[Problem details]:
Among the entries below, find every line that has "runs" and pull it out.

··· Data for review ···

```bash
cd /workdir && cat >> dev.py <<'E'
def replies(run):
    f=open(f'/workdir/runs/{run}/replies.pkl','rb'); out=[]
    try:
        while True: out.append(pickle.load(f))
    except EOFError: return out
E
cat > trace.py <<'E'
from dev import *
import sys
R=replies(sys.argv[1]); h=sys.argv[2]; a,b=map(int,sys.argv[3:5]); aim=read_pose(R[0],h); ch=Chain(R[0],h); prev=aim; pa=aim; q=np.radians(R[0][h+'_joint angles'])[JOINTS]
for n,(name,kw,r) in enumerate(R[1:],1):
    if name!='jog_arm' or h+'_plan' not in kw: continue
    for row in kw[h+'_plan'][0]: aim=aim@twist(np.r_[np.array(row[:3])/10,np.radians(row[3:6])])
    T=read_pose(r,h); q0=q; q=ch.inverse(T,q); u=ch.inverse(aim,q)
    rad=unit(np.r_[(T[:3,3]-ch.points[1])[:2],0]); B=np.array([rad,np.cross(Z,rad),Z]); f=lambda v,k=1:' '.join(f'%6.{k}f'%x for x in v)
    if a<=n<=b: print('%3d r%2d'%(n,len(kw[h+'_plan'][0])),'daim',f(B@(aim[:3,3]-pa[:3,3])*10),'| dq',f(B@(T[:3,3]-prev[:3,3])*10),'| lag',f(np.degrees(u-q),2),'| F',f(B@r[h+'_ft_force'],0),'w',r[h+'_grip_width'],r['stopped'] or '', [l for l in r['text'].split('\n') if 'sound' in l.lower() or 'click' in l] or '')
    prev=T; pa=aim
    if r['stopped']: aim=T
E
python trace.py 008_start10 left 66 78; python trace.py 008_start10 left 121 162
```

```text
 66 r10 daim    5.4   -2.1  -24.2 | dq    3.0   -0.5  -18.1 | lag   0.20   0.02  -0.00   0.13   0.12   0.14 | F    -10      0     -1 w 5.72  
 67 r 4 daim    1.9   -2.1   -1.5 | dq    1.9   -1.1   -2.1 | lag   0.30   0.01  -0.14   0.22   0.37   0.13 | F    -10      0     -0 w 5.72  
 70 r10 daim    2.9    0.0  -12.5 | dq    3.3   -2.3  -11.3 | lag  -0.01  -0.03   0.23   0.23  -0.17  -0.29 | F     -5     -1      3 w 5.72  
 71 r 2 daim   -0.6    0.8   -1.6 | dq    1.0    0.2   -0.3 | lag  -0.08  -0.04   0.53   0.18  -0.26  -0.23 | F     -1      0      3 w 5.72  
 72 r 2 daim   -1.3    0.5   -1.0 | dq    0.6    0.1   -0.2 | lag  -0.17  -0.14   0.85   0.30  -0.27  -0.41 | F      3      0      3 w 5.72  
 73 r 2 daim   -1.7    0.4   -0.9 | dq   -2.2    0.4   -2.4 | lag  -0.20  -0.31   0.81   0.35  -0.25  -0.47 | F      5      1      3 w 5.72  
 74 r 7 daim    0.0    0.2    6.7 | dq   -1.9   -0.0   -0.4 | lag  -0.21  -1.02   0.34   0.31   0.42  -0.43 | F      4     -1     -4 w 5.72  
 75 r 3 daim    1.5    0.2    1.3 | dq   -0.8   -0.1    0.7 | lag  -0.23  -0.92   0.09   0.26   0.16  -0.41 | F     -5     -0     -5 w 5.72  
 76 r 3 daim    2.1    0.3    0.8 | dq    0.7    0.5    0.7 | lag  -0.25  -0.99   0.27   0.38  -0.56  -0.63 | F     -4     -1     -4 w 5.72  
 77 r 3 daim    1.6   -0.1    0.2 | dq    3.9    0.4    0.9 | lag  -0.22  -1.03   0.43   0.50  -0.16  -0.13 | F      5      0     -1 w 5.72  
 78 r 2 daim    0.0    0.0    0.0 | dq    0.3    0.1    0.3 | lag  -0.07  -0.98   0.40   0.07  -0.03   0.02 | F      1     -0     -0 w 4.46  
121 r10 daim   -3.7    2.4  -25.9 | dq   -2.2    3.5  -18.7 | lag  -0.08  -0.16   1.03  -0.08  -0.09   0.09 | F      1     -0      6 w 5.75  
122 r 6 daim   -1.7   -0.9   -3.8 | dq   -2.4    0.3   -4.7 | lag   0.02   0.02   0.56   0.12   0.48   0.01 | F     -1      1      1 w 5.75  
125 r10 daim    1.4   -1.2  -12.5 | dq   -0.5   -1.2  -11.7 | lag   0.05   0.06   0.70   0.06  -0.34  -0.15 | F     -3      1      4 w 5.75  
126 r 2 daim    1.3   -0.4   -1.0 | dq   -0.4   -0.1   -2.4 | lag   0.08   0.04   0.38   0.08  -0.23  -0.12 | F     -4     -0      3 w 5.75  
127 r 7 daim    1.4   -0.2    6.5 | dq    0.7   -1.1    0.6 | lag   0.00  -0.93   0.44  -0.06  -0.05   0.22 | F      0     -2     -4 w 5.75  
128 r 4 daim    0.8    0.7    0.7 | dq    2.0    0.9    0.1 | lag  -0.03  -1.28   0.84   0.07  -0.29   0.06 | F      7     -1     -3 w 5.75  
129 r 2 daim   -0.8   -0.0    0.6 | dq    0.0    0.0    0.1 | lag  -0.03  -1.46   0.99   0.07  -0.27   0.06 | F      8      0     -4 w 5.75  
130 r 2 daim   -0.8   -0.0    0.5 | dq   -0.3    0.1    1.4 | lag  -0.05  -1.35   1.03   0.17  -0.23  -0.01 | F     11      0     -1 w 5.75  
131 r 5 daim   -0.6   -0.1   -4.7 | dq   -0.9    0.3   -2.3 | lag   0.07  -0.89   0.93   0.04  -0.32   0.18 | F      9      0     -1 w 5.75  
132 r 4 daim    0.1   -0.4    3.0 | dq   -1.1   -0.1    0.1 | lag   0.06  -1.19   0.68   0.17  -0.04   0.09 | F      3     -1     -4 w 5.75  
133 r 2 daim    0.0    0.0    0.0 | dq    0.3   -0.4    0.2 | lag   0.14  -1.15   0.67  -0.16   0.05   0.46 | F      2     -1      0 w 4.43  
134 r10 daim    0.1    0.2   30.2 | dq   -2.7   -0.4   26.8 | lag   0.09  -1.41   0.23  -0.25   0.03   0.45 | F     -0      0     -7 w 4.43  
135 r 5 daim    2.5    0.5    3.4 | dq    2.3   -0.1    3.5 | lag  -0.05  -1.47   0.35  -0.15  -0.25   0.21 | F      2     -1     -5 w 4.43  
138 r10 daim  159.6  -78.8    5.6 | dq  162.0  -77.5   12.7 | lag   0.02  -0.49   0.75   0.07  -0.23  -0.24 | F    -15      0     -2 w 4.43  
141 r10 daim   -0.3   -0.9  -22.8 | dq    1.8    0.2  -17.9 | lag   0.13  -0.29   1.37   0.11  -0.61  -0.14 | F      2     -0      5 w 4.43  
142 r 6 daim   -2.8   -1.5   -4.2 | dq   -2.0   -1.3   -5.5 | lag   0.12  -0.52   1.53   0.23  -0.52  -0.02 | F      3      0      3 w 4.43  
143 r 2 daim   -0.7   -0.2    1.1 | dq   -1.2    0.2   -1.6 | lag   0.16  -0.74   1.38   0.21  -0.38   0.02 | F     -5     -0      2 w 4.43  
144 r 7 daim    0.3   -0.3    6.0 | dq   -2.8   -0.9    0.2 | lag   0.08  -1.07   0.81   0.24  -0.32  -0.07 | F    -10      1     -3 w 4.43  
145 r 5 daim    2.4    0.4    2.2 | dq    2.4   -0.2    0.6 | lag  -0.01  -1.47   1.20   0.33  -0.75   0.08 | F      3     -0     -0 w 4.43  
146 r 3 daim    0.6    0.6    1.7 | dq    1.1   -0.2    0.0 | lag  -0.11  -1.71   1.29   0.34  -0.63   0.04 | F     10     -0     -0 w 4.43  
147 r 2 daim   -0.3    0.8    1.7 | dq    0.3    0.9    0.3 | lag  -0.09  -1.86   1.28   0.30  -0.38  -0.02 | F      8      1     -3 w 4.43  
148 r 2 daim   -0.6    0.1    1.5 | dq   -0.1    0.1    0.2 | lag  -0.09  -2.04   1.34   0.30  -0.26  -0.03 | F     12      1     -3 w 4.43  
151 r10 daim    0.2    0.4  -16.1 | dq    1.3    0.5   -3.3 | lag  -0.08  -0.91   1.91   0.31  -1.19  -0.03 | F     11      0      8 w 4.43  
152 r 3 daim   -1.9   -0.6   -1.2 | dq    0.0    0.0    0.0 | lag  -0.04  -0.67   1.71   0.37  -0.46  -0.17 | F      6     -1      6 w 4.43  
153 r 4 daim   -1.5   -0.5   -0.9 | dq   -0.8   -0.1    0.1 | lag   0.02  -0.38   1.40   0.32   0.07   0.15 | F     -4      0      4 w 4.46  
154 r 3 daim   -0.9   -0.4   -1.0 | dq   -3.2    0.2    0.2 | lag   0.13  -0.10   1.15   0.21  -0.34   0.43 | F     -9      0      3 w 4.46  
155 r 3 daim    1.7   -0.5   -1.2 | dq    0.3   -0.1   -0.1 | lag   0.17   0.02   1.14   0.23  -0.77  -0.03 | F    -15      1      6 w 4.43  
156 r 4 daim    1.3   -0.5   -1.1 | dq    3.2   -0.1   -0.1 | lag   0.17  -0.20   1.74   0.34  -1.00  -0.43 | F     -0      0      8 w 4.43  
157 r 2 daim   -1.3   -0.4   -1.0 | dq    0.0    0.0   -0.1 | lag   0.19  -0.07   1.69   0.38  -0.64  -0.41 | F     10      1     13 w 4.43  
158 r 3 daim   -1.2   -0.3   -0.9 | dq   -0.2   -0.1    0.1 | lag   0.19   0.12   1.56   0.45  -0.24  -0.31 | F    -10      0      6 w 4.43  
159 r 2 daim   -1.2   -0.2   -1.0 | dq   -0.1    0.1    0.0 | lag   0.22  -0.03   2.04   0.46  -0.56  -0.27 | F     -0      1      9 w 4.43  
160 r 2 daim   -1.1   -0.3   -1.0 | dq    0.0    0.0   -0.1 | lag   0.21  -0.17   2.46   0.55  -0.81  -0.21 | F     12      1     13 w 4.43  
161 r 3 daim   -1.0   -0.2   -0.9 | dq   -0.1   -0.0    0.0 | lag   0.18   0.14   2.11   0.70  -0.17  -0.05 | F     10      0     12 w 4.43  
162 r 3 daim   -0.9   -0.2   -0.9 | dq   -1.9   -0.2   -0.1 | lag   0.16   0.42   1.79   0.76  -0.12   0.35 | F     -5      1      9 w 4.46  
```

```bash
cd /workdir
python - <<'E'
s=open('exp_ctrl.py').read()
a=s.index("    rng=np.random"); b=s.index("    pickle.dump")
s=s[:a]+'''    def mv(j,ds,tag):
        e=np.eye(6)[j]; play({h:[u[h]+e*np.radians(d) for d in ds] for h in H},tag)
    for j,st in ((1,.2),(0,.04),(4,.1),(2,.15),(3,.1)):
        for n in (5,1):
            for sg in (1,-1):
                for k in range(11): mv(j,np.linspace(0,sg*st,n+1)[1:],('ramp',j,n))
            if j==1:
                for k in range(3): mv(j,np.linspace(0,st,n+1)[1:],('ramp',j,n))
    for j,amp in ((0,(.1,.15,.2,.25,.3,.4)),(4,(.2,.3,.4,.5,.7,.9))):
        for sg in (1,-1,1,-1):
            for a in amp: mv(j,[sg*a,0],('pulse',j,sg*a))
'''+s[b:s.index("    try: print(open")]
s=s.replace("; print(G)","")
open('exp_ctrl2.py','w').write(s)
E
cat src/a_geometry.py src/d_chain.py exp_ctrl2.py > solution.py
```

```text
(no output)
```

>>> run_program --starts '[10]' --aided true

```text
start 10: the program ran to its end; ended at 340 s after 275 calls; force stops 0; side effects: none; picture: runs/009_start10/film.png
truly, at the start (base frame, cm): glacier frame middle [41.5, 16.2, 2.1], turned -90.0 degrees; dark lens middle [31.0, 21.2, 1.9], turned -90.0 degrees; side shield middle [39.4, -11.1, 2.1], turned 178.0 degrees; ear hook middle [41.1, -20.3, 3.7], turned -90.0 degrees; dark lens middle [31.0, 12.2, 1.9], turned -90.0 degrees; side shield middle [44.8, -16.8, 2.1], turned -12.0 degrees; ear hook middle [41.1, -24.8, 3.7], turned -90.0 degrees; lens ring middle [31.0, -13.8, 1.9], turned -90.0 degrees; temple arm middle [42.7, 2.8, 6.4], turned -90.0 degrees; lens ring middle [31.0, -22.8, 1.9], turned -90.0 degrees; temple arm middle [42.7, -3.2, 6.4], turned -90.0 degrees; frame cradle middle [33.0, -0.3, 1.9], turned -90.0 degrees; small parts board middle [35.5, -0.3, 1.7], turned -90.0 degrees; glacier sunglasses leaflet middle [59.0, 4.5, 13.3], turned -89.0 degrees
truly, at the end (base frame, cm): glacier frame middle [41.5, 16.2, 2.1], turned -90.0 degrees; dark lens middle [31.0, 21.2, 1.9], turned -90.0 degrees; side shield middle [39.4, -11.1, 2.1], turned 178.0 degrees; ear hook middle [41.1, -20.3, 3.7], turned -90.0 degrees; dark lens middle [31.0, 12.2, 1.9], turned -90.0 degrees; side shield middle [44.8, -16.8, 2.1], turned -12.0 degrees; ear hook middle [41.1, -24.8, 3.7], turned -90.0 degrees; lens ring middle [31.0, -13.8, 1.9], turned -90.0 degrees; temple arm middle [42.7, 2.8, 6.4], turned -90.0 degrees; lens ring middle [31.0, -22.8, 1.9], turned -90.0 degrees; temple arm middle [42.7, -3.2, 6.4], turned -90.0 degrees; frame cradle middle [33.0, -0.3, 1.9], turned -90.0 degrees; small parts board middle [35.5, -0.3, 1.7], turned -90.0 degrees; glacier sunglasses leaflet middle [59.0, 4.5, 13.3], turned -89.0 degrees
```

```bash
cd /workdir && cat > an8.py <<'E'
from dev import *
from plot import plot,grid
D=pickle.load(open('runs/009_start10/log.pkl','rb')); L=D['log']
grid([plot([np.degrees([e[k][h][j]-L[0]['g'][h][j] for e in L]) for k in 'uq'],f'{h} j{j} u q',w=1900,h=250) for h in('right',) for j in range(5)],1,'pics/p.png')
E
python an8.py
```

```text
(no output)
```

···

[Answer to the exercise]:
    f=open(f'/workdir/runs/{run}/replies.pkl','rb'); out=[]
start 10: the program ran to its end; ended at 340 s after 275 calls; force stops 0; side effects: none; picture: runs/009_start10/film.png
D=pickle.load(open('runs/009_start10/log.pkl','rb')); L=D['log']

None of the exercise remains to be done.